Il résulte des considérants que le recours doit être partiellement admis

et que le dispositif de la décision attaquée doit être réformé quant au genre

de matchs concernés (ch. 1: ajout du membre de phrase "quand ces stades sont

utilisés pour des matchs du GSHC, du Servette FC Genève, ou du FC

Martigny-Sports").

6.

Le recourant obtient très partiellement gain de cause, puisqu’il reste

soumis à une interdiction de périmètre d’une durée importante, applicable

pendant de nombreux matchs. Il doit donc supporter une partie des frais de

justice (art. 49 al. 1 LPA-VD).
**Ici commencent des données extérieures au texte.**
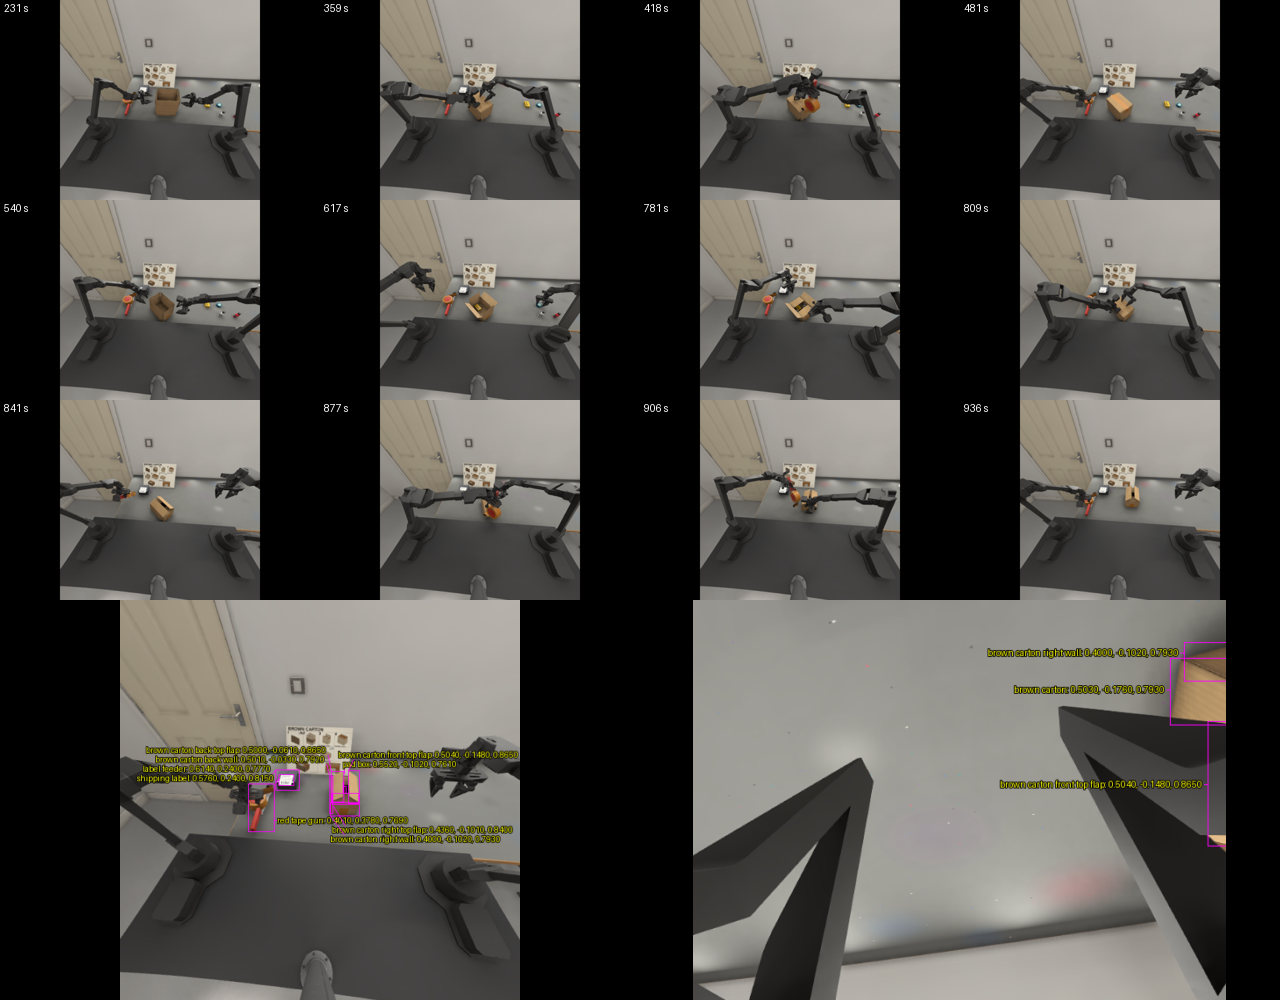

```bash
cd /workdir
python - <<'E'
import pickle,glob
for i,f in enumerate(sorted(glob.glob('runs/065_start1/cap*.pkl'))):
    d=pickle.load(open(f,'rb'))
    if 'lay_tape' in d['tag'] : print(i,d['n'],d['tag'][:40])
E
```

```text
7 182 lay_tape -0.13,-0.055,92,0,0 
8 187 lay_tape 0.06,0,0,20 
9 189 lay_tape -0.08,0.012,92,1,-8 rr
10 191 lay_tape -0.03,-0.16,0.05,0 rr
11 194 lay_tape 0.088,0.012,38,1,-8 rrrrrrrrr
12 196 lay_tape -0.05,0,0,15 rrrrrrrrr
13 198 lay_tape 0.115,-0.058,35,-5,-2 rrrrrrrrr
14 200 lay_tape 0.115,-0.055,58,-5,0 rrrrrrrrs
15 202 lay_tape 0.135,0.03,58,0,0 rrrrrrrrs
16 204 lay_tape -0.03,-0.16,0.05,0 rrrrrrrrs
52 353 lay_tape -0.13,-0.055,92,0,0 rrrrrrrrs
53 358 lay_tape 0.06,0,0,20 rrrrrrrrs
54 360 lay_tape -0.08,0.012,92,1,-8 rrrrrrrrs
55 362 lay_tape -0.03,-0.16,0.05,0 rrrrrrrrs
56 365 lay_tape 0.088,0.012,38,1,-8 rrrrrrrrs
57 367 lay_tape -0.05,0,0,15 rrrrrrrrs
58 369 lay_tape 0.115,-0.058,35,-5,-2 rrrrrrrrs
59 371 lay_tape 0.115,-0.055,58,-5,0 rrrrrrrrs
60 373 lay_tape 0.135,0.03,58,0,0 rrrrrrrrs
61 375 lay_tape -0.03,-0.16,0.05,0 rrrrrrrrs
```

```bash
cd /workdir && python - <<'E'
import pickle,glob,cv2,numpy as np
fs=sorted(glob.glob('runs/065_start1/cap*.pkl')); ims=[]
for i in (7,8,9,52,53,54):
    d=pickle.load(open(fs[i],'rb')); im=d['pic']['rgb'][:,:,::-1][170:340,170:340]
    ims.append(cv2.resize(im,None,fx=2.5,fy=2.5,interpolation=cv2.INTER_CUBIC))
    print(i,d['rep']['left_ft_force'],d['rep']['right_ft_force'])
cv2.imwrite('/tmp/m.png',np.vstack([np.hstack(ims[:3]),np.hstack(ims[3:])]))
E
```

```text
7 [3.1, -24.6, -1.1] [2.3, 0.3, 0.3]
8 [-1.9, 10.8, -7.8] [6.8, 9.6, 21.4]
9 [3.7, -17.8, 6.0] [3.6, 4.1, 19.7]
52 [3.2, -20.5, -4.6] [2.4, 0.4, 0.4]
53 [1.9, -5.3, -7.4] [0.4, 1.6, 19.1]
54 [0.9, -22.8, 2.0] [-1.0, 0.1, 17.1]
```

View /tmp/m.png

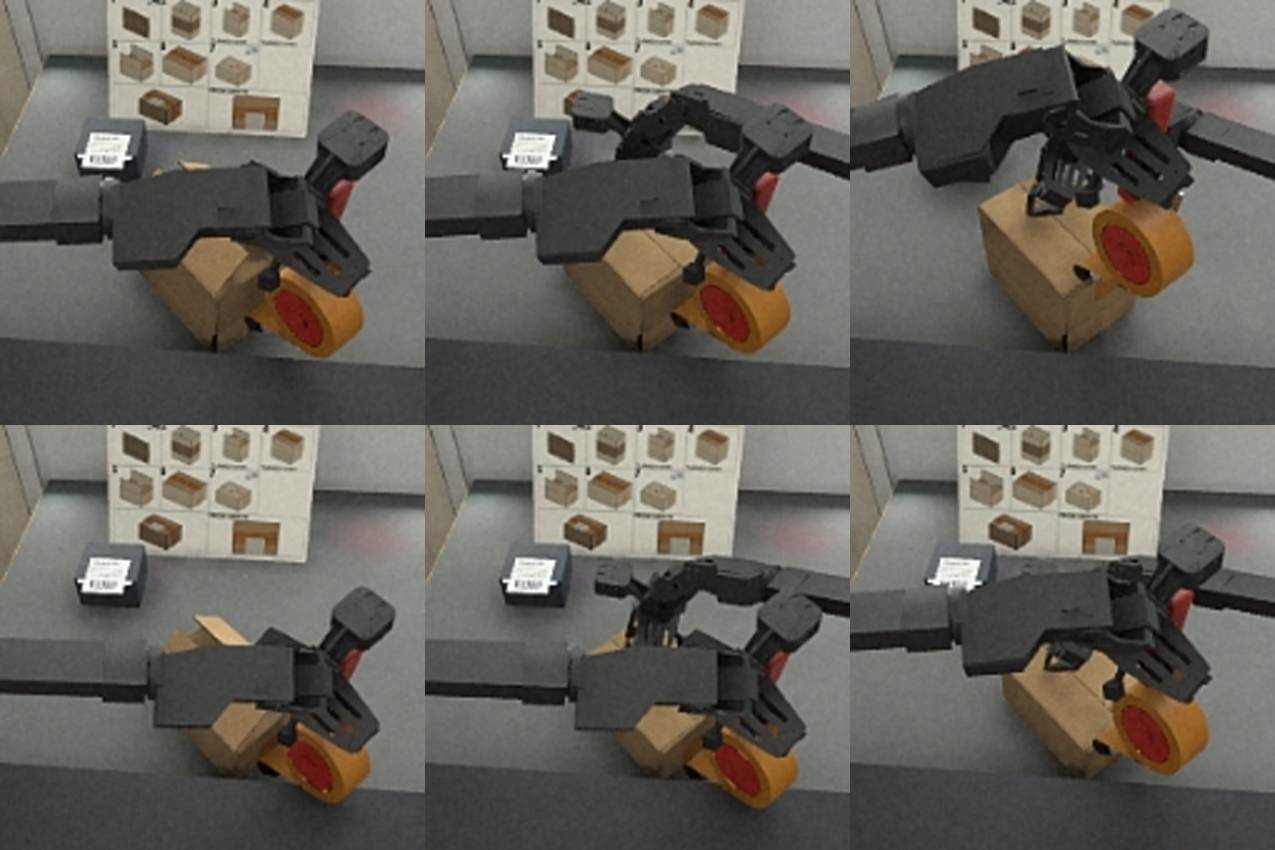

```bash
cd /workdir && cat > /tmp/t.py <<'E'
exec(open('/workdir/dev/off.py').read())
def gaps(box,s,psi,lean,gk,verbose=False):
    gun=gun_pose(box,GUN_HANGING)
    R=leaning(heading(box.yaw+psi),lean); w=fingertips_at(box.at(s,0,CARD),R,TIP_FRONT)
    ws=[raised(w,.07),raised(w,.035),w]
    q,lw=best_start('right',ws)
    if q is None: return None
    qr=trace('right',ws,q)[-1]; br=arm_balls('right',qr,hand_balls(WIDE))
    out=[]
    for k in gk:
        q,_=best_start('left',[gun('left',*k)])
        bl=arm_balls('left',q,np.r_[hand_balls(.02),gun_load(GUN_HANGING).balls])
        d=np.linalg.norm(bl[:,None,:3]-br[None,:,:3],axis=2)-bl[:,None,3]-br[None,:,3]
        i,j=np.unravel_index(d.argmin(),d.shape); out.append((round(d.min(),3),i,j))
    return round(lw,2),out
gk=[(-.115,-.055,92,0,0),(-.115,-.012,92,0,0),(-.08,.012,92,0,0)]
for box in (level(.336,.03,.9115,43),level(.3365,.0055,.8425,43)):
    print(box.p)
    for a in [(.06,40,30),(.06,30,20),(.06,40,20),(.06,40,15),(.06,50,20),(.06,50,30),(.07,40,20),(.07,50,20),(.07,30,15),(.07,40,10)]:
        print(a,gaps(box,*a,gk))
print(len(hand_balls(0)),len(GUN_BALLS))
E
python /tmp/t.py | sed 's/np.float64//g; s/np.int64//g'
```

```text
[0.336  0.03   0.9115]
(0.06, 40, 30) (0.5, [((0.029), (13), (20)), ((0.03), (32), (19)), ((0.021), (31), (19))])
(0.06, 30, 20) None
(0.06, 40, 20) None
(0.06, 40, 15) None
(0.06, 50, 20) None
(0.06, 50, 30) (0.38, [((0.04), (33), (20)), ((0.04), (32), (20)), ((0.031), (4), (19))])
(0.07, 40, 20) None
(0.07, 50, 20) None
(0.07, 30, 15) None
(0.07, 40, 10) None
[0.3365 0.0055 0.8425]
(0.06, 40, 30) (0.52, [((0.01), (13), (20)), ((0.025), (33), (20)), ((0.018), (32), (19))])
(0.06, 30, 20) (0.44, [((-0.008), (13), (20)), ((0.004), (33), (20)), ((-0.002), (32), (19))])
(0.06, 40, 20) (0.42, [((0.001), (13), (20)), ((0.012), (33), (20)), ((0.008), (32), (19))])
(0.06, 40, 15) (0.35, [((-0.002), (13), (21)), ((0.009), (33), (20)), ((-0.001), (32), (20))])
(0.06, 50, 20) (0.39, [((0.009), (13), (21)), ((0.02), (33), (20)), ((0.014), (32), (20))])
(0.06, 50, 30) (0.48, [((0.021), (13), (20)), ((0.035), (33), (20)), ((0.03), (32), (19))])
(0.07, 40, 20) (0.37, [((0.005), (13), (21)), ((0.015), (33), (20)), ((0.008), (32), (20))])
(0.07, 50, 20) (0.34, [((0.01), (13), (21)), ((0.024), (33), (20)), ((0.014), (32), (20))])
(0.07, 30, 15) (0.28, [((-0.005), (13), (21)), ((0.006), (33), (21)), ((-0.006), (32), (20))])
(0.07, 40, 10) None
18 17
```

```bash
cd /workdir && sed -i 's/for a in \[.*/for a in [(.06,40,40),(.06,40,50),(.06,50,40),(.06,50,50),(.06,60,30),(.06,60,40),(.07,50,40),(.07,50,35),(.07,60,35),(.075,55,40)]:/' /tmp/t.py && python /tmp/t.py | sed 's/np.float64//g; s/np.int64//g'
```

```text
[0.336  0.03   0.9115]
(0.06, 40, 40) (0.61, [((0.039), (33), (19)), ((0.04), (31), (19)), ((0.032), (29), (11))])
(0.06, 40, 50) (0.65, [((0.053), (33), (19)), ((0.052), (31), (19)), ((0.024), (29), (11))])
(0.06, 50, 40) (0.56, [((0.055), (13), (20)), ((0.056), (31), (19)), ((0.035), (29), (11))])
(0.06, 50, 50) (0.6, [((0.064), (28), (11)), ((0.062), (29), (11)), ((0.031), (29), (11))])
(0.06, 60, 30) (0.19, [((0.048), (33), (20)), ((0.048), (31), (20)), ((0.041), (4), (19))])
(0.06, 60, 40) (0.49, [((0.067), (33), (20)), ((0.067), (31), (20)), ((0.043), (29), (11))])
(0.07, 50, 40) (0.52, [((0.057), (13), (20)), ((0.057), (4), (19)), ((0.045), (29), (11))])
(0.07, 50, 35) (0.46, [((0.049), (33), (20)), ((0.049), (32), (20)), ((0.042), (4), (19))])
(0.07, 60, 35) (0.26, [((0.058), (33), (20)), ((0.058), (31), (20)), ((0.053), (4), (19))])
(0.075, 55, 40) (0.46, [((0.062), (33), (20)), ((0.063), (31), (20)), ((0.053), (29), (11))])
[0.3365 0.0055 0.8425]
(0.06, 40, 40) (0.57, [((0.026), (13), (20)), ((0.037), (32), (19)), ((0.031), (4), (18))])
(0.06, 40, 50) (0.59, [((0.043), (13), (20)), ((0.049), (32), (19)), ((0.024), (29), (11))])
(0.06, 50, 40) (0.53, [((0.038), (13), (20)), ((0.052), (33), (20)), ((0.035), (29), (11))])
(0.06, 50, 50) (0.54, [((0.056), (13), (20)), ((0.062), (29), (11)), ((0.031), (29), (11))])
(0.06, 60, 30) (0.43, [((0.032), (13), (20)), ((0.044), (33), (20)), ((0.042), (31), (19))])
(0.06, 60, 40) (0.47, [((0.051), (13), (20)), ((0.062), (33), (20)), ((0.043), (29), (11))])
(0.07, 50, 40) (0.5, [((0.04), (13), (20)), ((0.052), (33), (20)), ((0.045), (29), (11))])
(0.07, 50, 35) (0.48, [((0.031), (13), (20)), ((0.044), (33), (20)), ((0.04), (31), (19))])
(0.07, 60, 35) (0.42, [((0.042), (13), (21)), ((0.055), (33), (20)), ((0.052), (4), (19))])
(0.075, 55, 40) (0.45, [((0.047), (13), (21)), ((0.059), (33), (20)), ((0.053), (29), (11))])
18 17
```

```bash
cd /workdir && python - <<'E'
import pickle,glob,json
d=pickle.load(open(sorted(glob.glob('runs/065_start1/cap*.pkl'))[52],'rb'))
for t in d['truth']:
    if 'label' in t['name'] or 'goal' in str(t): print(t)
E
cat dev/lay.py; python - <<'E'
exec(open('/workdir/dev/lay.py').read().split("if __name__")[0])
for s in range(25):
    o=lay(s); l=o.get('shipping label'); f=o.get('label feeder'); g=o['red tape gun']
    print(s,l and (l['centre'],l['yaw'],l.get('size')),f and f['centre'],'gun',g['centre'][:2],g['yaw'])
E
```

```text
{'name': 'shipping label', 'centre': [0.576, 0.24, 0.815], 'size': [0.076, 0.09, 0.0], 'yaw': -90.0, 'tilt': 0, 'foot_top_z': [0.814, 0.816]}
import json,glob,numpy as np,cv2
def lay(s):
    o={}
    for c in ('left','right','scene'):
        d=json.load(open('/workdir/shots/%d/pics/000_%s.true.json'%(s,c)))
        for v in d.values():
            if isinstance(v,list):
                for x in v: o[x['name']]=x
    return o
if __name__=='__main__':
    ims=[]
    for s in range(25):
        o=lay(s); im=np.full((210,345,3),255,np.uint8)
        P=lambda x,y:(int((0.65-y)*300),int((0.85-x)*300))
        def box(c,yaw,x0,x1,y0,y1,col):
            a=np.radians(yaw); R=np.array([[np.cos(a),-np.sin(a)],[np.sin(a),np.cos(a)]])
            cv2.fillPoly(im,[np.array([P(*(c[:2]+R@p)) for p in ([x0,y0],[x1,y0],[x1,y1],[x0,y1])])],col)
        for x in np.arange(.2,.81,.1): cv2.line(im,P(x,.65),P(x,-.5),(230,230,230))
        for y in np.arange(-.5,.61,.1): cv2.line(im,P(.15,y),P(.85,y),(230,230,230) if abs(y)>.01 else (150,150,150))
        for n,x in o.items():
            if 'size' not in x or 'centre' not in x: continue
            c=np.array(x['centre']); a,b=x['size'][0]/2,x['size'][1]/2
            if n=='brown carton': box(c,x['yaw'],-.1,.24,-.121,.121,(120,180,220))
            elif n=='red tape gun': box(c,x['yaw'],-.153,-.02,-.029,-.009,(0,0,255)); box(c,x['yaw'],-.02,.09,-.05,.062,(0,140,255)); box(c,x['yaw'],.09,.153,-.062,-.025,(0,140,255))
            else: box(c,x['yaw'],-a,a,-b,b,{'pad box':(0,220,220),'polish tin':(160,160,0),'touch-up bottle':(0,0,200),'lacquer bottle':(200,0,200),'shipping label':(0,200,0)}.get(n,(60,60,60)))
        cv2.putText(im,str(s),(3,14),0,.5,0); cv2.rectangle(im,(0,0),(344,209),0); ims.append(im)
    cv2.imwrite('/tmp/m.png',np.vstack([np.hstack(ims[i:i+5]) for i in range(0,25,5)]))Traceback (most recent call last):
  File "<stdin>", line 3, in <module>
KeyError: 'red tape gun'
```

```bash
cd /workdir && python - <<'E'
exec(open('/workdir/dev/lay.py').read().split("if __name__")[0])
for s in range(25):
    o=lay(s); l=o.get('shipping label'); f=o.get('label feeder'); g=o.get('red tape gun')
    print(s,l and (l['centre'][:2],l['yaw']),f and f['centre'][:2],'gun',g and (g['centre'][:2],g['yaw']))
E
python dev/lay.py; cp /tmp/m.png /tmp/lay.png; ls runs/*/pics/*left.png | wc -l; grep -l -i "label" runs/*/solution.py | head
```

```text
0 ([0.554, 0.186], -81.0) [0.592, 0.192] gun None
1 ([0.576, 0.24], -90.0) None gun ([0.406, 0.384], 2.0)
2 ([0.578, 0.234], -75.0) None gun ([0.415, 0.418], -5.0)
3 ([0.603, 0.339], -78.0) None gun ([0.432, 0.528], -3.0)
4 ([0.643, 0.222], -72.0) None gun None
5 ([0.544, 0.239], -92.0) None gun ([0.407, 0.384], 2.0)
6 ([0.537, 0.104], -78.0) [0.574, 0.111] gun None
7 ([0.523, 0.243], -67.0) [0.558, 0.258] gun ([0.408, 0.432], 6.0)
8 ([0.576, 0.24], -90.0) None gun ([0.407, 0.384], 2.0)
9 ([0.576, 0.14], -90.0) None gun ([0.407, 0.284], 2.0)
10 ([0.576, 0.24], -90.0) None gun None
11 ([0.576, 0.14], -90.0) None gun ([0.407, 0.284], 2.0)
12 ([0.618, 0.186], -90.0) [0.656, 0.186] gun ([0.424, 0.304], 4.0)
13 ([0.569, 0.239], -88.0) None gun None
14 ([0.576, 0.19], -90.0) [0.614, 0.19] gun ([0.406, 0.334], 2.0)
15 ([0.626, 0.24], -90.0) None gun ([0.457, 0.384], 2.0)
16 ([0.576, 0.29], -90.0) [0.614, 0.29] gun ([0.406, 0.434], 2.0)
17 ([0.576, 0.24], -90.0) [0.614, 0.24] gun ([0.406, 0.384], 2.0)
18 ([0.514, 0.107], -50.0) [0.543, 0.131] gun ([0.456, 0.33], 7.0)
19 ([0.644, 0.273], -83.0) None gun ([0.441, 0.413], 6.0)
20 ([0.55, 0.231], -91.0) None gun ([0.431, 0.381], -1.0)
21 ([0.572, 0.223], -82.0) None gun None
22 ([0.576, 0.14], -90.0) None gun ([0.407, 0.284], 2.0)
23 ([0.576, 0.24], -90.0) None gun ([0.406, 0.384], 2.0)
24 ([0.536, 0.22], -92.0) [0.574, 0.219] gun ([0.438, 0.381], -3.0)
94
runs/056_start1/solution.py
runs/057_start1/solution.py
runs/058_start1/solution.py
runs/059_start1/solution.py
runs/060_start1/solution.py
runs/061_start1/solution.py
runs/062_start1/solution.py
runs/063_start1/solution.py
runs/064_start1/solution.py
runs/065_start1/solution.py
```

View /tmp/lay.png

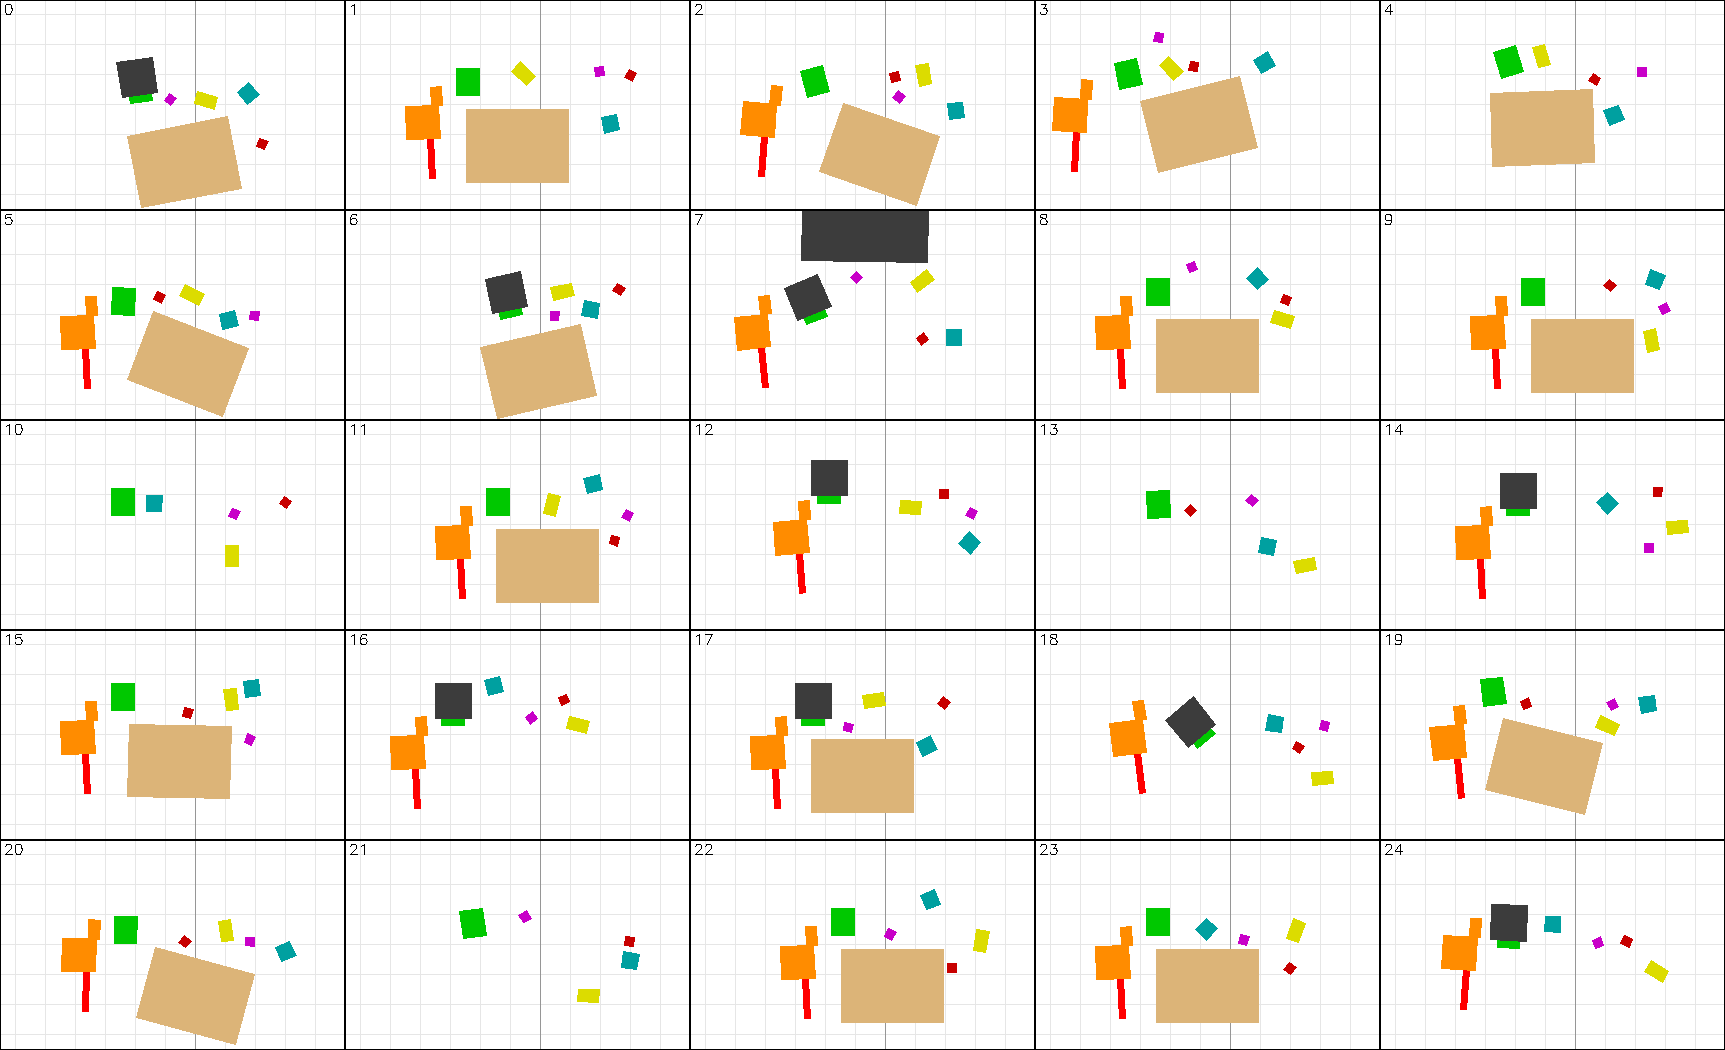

Représenté par un avocat au stade de la

réplique, il a droit à des dépens réduits (art. 55 LPA-VD).

Par

ces motifs

la Cour de droit administratif et public

du Tribunal cantonal

arrête:

I.

Le recours est partiellement admis.

II.

La décision de la Police cantonale du 29 décembre 2014 est réformée en

ce sens que le chiffre 1 du dispositif a la teneur suivante:

"1. M. X________, né le ******** 1990, domicilié à ********, a l’interdiction de pénétrer, jusqu’au 28.12.2017, à compter de l’entrée en force de la présente décision, dans les périmètres

des stades nationaux figurant dans la page Internet www.interdiction-de-perimetre.ch, quand ces

stades sont utilisés pour des matchs du Genève Servette Hockey Club, du

Servette FC Genève ou du FC Martigny-Sports."

III.

Un émolument judiciaire de 400 (quatre cents) francs est mis à la charge

du recourant.

IV.

Une indemnité de 200 (deux cents) francs à payer au recourant à titre de

dépens, est mise à la charge de l’Etat de Vaud (par la Police cantonale).

Lausanne, le 19 août 2015

Le président: La

greffière:

Le présent arrêt est communiqué aux destinataires de

l'avis d'envoi ci-joint.

Il peut faire l'objet, dans les trente jours suivant sa

notification, d'un recours au Tribunal fédéral. Le recours en matière de droit

public s'exerce aux conditions des articles 82 ss de la loi du 17 juin 2005 sur le Tribunal fédéral (LTF - RS 173.110), le recours constitutionnel

subsidiaire à celles des articles 113 ss LTF. Le mémoire de recours doit être

rédigé dans une langue officielle, indiquer les conclusions, les motifs et les

moyens de preuve, et être signé. Les motifs doivent exposer succinctement en

quoi l’acte attaqué viole le droit. Les pièces invoquées comme moyens de preuve

doivent être jointes au mémoire, pour autant qu’elles soient en mains de la

partie; il en va de même de la décision attaquée.